Time-to-Event: The Kaplan–Meier Estimator
How the calculation works and how the curve is built
TRCP Education
March 06, 2026
In one sentence
Kaplan–Meier estimates the probability of not having had the event by time \(t\)—the survival function \(S(t)\)—using only the observed event times and who was still at risk at each moment. The result is a step function: it stays flat between event times and drops at each time someone has the event.
What you need
Two things per subject:
| What | Meaning |
|---|---|
| Time | Time from start until the event or until follow-up ended (censoring). |
| Event | 1 = event happened at that time; 0 = censored (event not seen). |
Censored means we don’t know what happened after that time (e.g. lost to follow-up, study ended). KM uses them in the “at risk” count until their time, then they drop out.
A tiny example
Suppose we have 8 people. Time is in months; 1 = event (e.g. relapse), 0 = censored.
| id | time | event |
|---|---|---|
| 1 | 2 | 1 |
| 2 | 3 | 0 |
| 3 | 4 | 1 |
| 4 | 4 | 1 |
| 5 | 5 | 0 |
| 6 | 6 | 1 |
| 7 | 8 | 1 |
| 8 | 10 | 0 |
Event times are 2, 4, 6, and 8 months. One person is censored at 3, one at 5, one at 10 (they don’t create a “step” in the curve).
The formula
At each event time \(t_i\), we know how many had the event there (\(d_i\)) and how many were still at risk just before (\(n_i\)). The probability of surviving past that moment is \(1 - d_i/n_i\). The Kaplan–Meier estimator is the product of these terms up to time \(t\):
\[ \hat{S}(t) = \prod_{t_i \leq t} \left( 1 - \frac{d_i}{n_i} \right) \]
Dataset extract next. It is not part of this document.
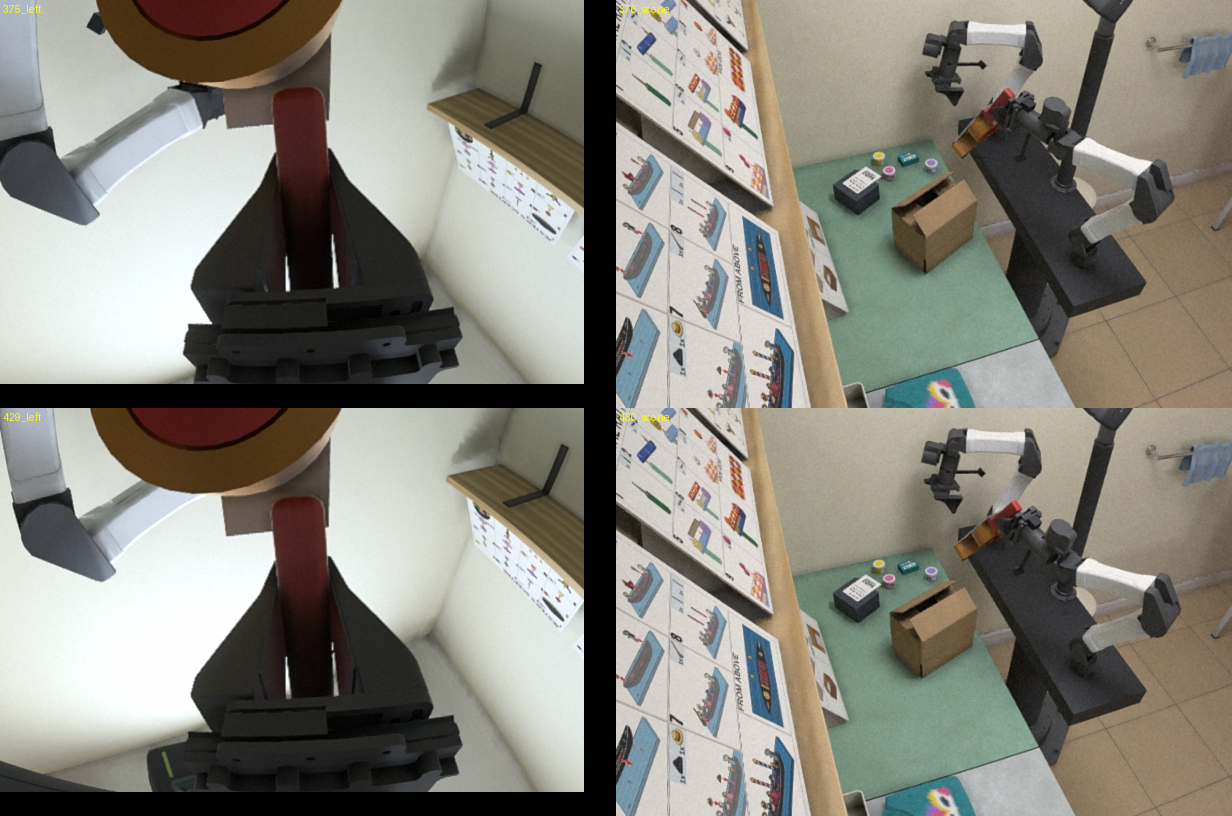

So we start at 1 (100% “surviving”) and multiply by \((1 - d_i/n_i)\) at each event time. Censored subjects stay in \(n_i\) until their censoring time, then leave the at-risk set.
Step-by-step with our example
We order by time and at each event time compute \(n_i\) (at risk), \(d_i\) (events), and the running product \(\hat{S}(t)\):
| Event time t | At risk n | Events d | S(t) | S(t) % |
|---|---|---|---|---|
| 2 | 8 | 1 | 0.875 | 87.5% |
| 4 | 6 | 2 | 0.583 | 58.3% |
| 6 | 3 | 1 | 0.389 | 38.9% |
| 8 | 2 | 1 | 0.194 | 19.4% |
Interpretation: just before the first event (t=2), all 8 are at risk. One has the event, so the proportion surviving that moment is \(1 - 1/8 = 0.875\). So \(\hat{S}(2) = 0.875\). By t=4, one person was censored at 3, so 7 are at risk; 2 have the event at 4, so we multiply by \(1 - 2/7\). That gives \(\hat{S}(4) = 0.875 \times (5/7) \approx 0.625\). The table continues the same way.
How the table becomes the curve
The survival curve is a step function:
- Flat between event times (nothing happens, so the estimated probability doesn’t change).
- Drops at each event time (by the amount \(d_i/n_i\) of the current height).
- Censored times do not cause a drop; they only reduce the “at risk” count for later steps.
So the numbers in the table are exactly the heights of the
curve at and after each event time. Here we produce the curve with
trcpetc: estimate_cif_km() does the same
calculation, and show_surv() draws it.
Kaplan–Meier survival curve (trcpetc). Steps at event times (2, 4, 6, 8); censored times (3, 5, 10) do not create steps.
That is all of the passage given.